Mais les gens qui voyaient avec une haineuse jalousie la prospérité du travailleur infatigable, ne furent pas satisfaits de sa douleur domestique ; les malheurs du mari ne leur suffirent pas ; et une nuit, sans crainte d’une surveillance, des mains inhumaines mirent le feu à la belle maison. Des fenêtres de son arrière-boutique, l’oncle Anghel vit les flammes envelopper sa demeure aux toits couverts de tôles galvanisées ; il resta sourd aux cris des gens qui l’appelaient au secours de son bien ; il se disait :

— Pourvu qu’elle brûle avec !

Mais elle ne brûla pas, et continua de dormir à l’ombre de ce qui fut sauvé du sinistre par les voisins, jusqu’au jour où, poignardée par une violente pneumonie, le Créateur, qui l’avait mise sur la terre pour montrer aux hommes le revers de bien des beautés féminines, l’appela à lui pour effrayer les pénitents de son Purgatoire.

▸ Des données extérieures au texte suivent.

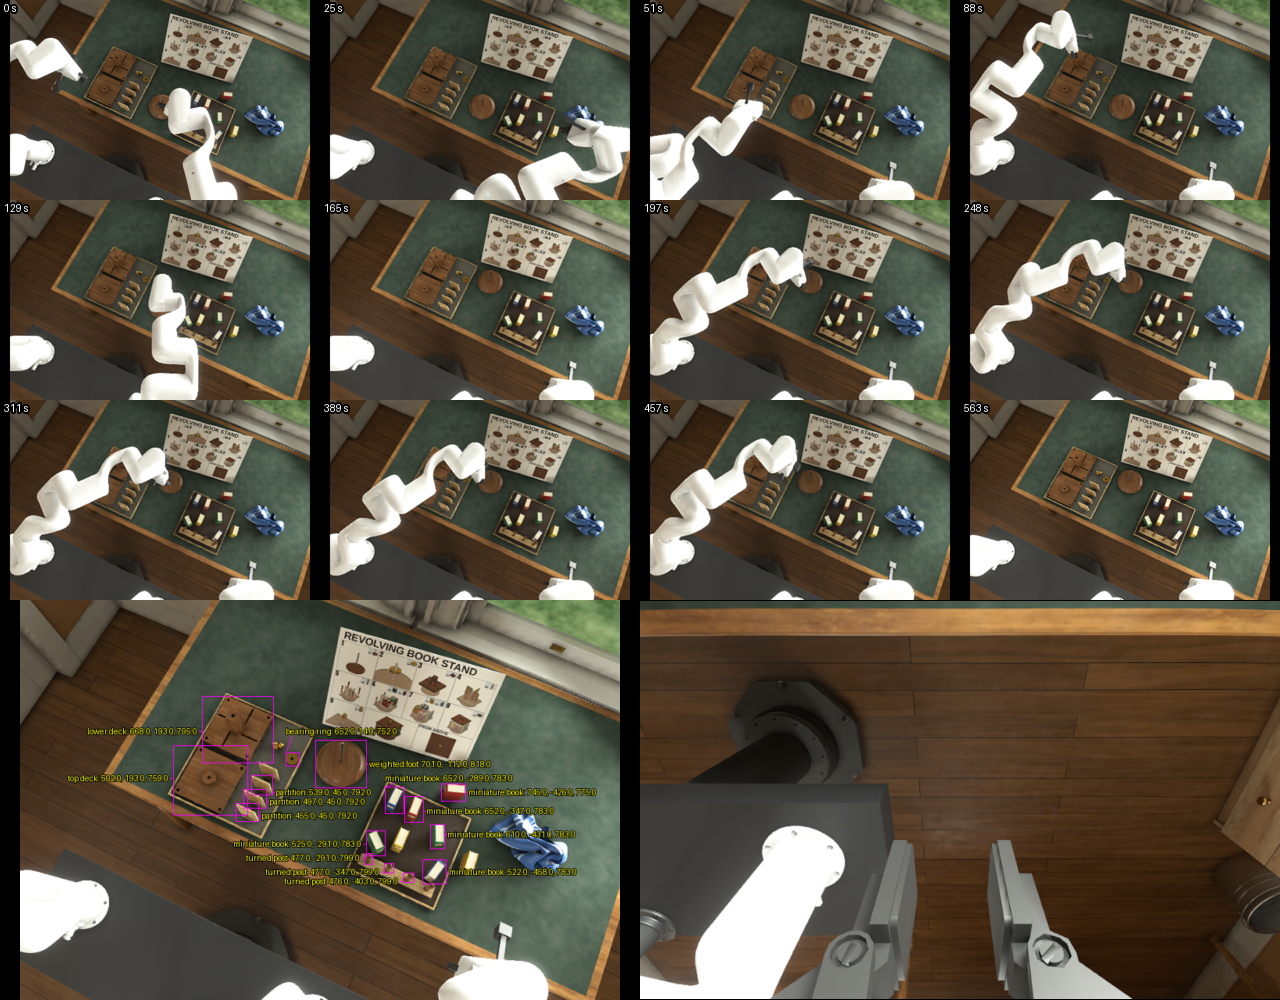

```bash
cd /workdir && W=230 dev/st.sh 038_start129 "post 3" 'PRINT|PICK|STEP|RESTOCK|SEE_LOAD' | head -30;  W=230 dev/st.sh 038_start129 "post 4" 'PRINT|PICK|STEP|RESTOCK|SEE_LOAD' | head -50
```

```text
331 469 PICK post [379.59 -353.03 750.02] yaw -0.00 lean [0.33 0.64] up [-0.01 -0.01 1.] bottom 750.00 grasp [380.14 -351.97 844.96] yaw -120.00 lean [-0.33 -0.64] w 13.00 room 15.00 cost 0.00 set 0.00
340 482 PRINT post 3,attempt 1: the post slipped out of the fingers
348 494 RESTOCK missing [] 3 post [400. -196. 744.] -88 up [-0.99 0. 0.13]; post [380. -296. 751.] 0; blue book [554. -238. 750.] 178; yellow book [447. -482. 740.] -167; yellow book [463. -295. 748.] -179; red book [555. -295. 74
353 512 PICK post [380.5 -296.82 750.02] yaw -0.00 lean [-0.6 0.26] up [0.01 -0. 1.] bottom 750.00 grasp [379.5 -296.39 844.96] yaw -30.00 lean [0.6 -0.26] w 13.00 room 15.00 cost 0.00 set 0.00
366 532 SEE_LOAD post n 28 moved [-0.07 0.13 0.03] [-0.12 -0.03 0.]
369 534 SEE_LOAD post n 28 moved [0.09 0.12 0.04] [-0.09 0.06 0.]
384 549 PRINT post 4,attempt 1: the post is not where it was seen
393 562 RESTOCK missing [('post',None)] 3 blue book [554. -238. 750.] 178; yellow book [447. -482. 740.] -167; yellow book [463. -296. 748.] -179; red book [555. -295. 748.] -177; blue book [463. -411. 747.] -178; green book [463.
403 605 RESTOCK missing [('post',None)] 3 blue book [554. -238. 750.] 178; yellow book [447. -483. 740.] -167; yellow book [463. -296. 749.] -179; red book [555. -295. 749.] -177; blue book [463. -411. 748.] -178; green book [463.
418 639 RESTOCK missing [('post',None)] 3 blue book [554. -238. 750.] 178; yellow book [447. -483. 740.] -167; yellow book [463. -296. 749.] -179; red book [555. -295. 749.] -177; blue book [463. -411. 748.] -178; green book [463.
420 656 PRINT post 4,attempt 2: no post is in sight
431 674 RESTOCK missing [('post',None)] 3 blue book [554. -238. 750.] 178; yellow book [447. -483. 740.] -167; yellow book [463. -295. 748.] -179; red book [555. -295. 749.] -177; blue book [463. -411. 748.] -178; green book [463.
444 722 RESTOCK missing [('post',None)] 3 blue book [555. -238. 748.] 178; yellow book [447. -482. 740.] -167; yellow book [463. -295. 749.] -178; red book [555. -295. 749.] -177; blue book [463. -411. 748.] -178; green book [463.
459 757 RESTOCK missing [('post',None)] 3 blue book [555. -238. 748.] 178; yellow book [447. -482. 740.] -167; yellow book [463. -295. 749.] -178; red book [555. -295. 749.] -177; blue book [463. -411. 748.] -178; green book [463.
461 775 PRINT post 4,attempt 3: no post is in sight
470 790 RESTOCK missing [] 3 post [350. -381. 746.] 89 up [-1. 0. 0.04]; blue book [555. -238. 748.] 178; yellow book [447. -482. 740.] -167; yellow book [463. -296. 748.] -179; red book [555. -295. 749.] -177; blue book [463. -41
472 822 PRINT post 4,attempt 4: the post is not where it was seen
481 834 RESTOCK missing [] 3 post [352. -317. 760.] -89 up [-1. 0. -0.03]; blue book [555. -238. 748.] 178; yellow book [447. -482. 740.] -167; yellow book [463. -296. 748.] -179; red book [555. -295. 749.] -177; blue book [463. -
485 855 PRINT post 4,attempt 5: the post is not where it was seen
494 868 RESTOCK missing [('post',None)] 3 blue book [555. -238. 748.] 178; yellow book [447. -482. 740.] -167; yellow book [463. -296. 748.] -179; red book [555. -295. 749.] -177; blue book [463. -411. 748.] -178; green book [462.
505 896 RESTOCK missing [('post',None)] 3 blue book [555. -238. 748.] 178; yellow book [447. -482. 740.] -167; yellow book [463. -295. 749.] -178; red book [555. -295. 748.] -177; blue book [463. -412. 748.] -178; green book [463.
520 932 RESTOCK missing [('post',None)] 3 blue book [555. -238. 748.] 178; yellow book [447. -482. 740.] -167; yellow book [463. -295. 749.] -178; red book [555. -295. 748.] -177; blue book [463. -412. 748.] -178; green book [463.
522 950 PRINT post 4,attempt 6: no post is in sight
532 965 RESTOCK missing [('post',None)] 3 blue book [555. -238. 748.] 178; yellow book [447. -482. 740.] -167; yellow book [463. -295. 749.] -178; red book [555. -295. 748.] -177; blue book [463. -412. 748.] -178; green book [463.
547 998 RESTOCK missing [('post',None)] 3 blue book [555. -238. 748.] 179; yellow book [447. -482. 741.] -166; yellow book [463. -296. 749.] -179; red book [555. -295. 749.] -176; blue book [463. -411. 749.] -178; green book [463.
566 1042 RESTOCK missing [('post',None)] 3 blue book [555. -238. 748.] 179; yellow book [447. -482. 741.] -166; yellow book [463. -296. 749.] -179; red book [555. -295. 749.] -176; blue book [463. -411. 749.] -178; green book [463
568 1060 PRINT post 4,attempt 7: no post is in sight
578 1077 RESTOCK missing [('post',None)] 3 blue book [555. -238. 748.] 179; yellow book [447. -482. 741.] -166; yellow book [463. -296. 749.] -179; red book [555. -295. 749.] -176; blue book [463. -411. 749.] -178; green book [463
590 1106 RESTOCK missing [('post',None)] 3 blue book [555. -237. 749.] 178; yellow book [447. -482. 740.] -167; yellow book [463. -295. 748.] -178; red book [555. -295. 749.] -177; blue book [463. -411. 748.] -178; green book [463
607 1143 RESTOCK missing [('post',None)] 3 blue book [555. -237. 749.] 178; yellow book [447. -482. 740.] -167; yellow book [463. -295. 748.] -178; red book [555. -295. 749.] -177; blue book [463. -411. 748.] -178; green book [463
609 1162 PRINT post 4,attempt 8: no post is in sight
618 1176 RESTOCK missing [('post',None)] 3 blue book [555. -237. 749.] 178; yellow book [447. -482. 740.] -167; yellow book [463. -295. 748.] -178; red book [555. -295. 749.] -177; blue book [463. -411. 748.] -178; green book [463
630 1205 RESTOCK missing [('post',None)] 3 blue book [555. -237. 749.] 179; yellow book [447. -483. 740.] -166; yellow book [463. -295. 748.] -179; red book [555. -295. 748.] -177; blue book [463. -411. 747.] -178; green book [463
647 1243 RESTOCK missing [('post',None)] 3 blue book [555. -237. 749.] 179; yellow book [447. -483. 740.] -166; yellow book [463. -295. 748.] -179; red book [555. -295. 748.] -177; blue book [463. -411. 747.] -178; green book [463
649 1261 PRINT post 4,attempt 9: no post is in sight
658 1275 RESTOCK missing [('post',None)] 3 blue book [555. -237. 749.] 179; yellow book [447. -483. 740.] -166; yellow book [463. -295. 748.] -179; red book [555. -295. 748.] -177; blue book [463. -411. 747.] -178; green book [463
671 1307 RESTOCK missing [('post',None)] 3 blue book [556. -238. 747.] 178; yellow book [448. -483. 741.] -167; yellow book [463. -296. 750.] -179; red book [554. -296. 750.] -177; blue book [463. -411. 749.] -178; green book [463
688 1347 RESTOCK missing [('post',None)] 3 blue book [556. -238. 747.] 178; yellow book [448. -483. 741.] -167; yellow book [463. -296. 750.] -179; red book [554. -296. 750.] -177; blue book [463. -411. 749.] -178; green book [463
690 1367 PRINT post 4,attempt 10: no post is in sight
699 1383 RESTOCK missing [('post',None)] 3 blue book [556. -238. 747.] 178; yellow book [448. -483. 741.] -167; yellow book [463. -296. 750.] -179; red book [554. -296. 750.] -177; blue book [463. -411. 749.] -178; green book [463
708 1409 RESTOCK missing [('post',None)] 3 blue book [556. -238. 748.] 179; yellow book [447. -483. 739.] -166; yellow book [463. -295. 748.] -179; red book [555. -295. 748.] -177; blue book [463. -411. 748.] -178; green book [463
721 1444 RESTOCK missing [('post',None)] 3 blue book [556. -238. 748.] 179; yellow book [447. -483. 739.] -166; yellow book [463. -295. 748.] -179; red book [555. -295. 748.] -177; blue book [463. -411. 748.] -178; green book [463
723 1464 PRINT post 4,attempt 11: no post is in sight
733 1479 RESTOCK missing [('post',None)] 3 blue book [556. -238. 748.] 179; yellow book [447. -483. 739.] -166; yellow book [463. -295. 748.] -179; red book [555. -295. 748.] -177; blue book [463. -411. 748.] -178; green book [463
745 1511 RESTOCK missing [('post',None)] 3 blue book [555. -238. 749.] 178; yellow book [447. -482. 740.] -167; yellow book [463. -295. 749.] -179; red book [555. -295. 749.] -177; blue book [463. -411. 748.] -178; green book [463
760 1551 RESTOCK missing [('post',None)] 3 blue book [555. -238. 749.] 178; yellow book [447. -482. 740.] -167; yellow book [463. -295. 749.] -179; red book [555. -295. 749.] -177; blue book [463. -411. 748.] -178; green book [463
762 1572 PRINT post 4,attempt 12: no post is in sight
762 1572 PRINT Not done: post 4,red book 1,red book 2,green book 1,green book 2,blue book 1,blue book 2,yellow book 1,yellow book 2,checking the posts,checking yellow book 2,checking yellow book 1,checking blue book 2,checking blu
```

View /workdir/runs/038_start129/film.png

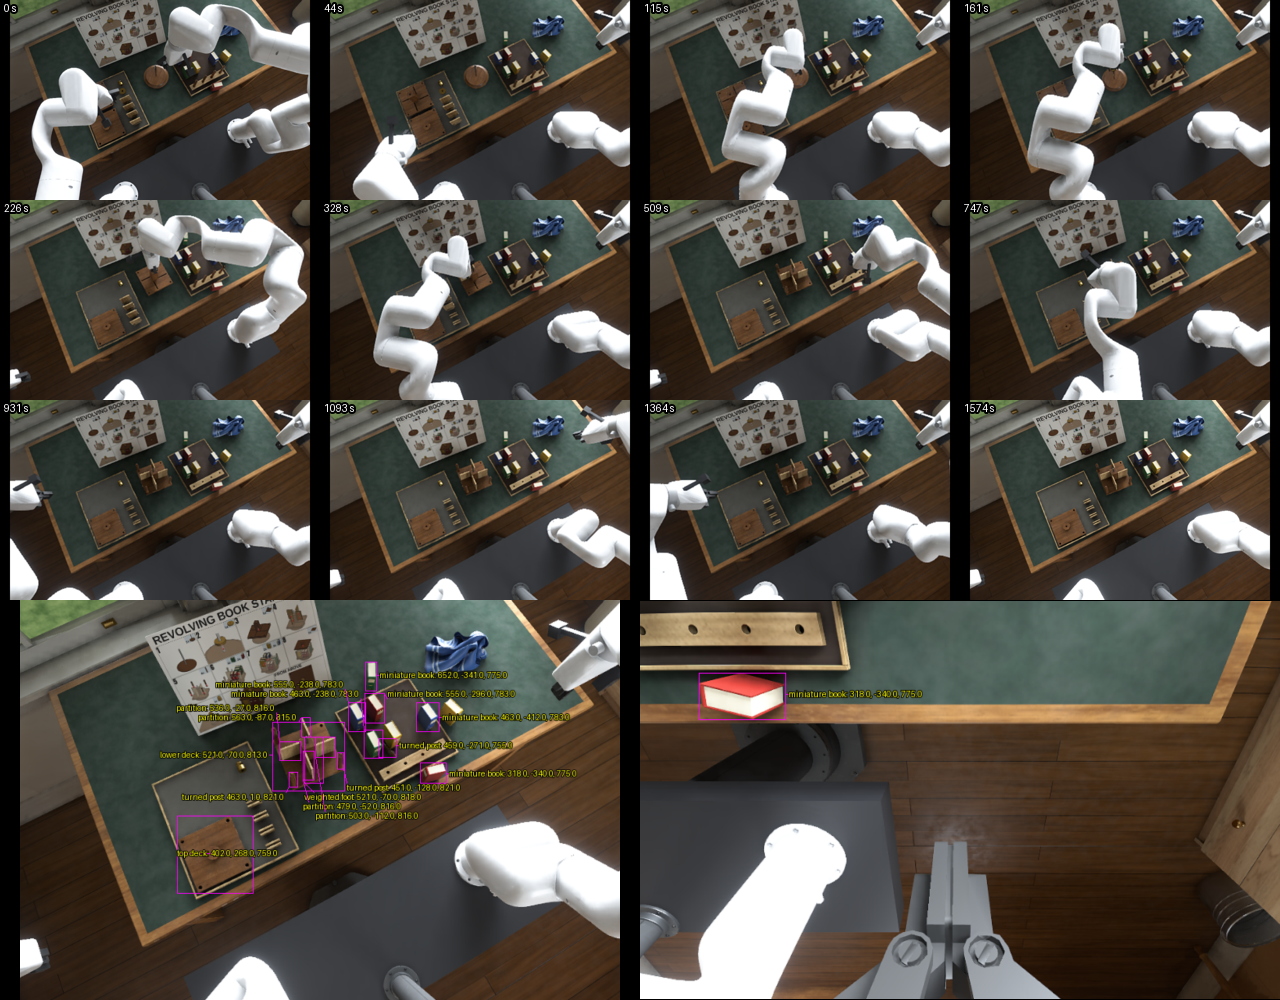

L’oncle Anghel, malgré ce qu’on aurait pu croire, ne fut pas insensible à sa mort inattendue.

Son neveu Adrien, qui venait souvent, vers sa quinzième année, lui faire de passionnantes lectures, lui raconter « l’origine des mondes » ou « la formation de la Terre », et pour qui le brave homme avait un amour sans bornes, fut fréquemment témoin de ses attendrissements.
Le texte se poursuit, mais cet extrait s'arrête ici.